Direct combat support is critical, as well. Soldiers in remote areas need lots of supplies. They need basic things like food, gasoline, and ammunition. They also need kitchen items, bedding, and other personal things. Many contractors are former law enforcement officers. So, contractors know how to deter terrorists and other would-be troublemakers without firing a shot.
Rebuilding is also important. That is especially true in small, outlying villages. These villages might only have one school or one hospital. So, if they lose it, the people suffer greatly. Contractors quickly provide security and replace these losses.
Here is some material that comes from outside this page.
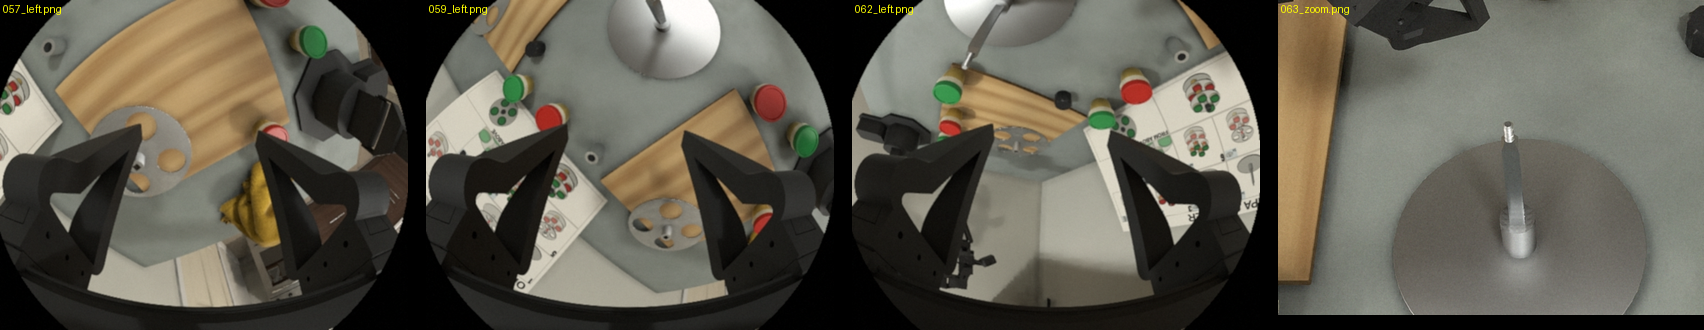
Additionally, and perhaps more importantly, government rebuilding contractors show locals that their government cares about them. Since they are less likely to join or sympathize with ISAWP and other violent separatist groups, the temporary victories that servicemembers worked so hard to win become permanent victories.
Injury Compensation Available
Lost wage replacement may be the most important injury compensation benefit that the Defense Base Act provides. Most families have practically no emergency fund. A few months without a paycheck, or even a few weeks without one, could force many families into bankruptcy. The wage replacement benefit usually depends on the type of disability, as follows:
- Permanent Total Disability: Many combat wounds are permanently disabling or even fatal. The same thing is true for serious training injuries, like aircraft crashes. These victims, and wrongful death survivors, are entitled to reasonable future lost wage replacement
- Permanent Partial Disability: Injuries that never completely heal, like broken shoulders and amputation injuries, are the most common PPD injuries. Like permanent disability victims, PPD victims are usually entitled to lump sum payments, depending on the nature and extent of the disability.
- Temporary Total Disability: Almost all trauma injury victims are TTD victims. After their injuries heal, these victims can return to work at full speed. As they recover, the DBA pays two-thirds of their AWW (average weekly wage).
- Temporary Partial Disability: Some injured victims can work on a limited basis as they recover. Since they must reduce their hours or take a light-duty job, they usually earn less. If that is the case, the DBA pays two-thirds of the difference between the old and new incomes.
These same categories also apply to hearing loss, toxic exposure, and other occupational disease claims. Occupational disease claims are usually permanent disability claims.